Мне хочется увидеть ее глаза, хоть на миг соприкоснуться взглядами, проникнуть в то, чего не замечают не то что эти шимпанзе вокруг, но, боюсь, даже ее родители. Как не замечали мои ничего выделявшего меня из общей массы. Тем более из троих собственных детей. Ребенок как ребенок. Хорошо училась, и слава богу!

Я смотрю на непохожую на других девочку, которая опустила руку, открыв мне нежный полуовал лица, светлого, как лунное пятнышко, и жду, что она заметит мой взгляд, но ее утянуло уже слишком глубоко. Мне-то известно, что оттуда нелегко выскочить пробкой. Даже постепенно всплыть и то не сразу получается: пробиваешься сквозь гущу собственного воображения с дикими, плоскими (как потом представляется) глазами, в которых нет мысли — все отданы ноутбуку, застыли черными иероглифами, в этот момент нечитаемыми. Поэтому телефон отключаю, когда работаю, но иногда кого-нибудь вроде Власа черт все же приносит.

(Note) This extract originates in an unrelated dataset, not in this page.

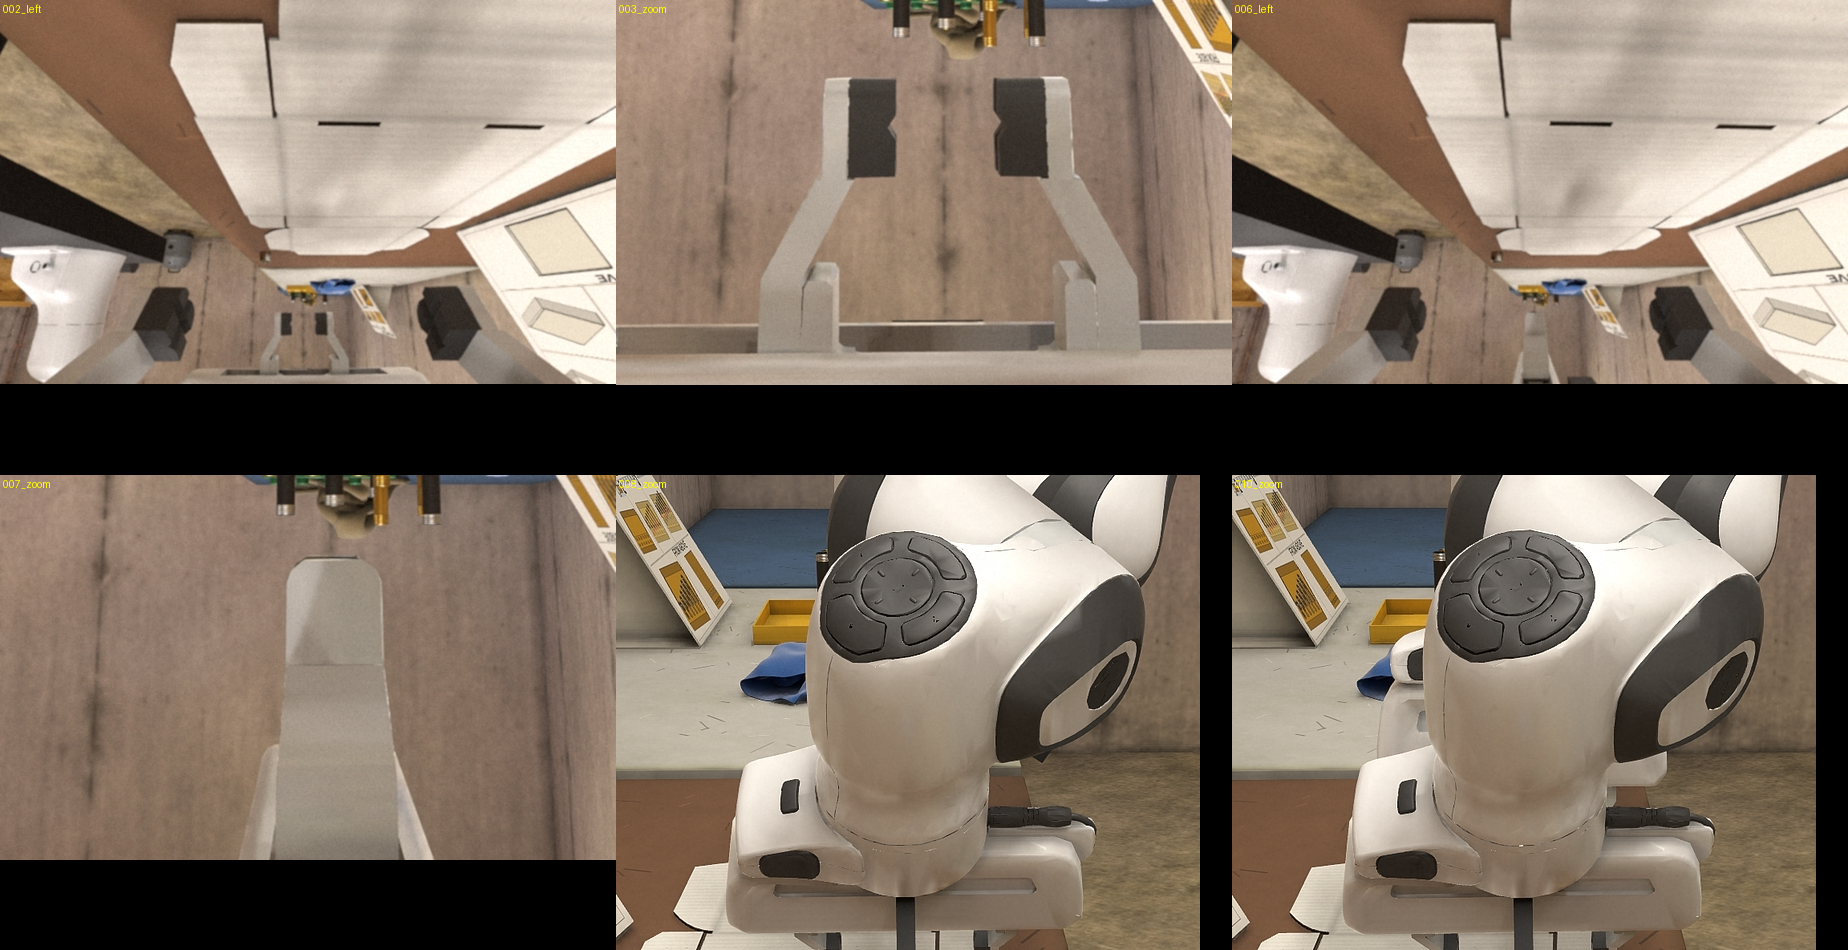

Хотя его вроде бы уже удалось отучить от внезапных сюрпризов. Однажды ворвался без звонка, и попал в анекдотическую ситуацию: он, еще он и она. До сих пор не здороваются, хотя служат в одном театре… Влас — неглупый парень, наверное, догадался, что дверь я не просто забыла запереть, все действие маленького фарса было построено заранее, на то я и драматург. И несколько вариантов — почему? Наверняка он мысленно каждый из них проиграл во всех деталях.

…На сцене появляются актеры, теперь мне уже точно не привлечь внимания девочки. Вот во все горло поет, рожая, Лувис — так оно вроде и легче, да и младенец веселым родится. У Аллочки, которая играет юную мать Рони, своих детей нет, хотя уже тридцатник и замужем. Ее муж, художник Боря Синицын, сделавший декорации, сидит позади меня, и я шепчу, переклонившись:

— А когда твоя Аллочка взаправду так запоет?

— Да бог с тобой! — пугается он. — Зачем нам это счастье?

— Она не хочет детей?

— Она-то как раз хочет! Дурочка… Но а мне-то зачем, чтоб у нее грудь обвисла, как уши спаниеля? Растяжки по всему пузу будут, вены повылезут. Красавица станет еще та…

Теперь я пытаюсь поймать его взгляд:

— Борь, а ты вообще любишь ее?

Хмыкнув, Борис указывает подбородком на сцену:

— А ты посмотри на нее… Ну, без этого накладного пуза, конечно. Как можно не любить такое тело?

Больше мне не о чем его спрашивать, он все сказал. И вдруг до слез становится жаль Аллочку, которая до этой минуты никаких добрых чувств во мне не вызывала. За ее спиной уже маячат тени проклятых красотой женщин — и литературных, и живых. Природа не жалеет себя, делится с ними ивовой гибкостью и росяной свежестью, цветочным духом приоткрытых губ, стремительностью птичьего полета в движениях и жемчужным перламутром колен. А потом отбирает все это, не щадя, не торгуясь, ни крохи не оставляет, и женщины предстают свету, будто с ошпаренной кожей — ведь совсем не таким отражение было вчера! Пока длилась ночь любви, в зеркало заглянуть было некогда, а рассвет, неизбежный, холодный, насмешливо розовеющий юностью, высветил уже другое тело, незнакомое, путающее. Кто подменил его, пока была ослеплена любовью?!

Я рассматриваю актрис — и тех, кто занят в спектакле, и тех, что сидят в зале. Странно, что пришли посмотреть… Обычно, когда для актера в пьесе нет роли, он выступает против постановки с пеной у рта. Режиссер не хочет ее ставить, если нет работы для его жены. И прочее, прочее… Вокруг меня красивые, длинноногие женщины, к сообществу коих я, маленькая, с неправильными чертами лица, никогда не принадлежала. Или нет никакого тайного ордена, только известный по анекдотам серпентарий? Потому и держусь особняком, не хочу быть искусанной ядовитыми гадами.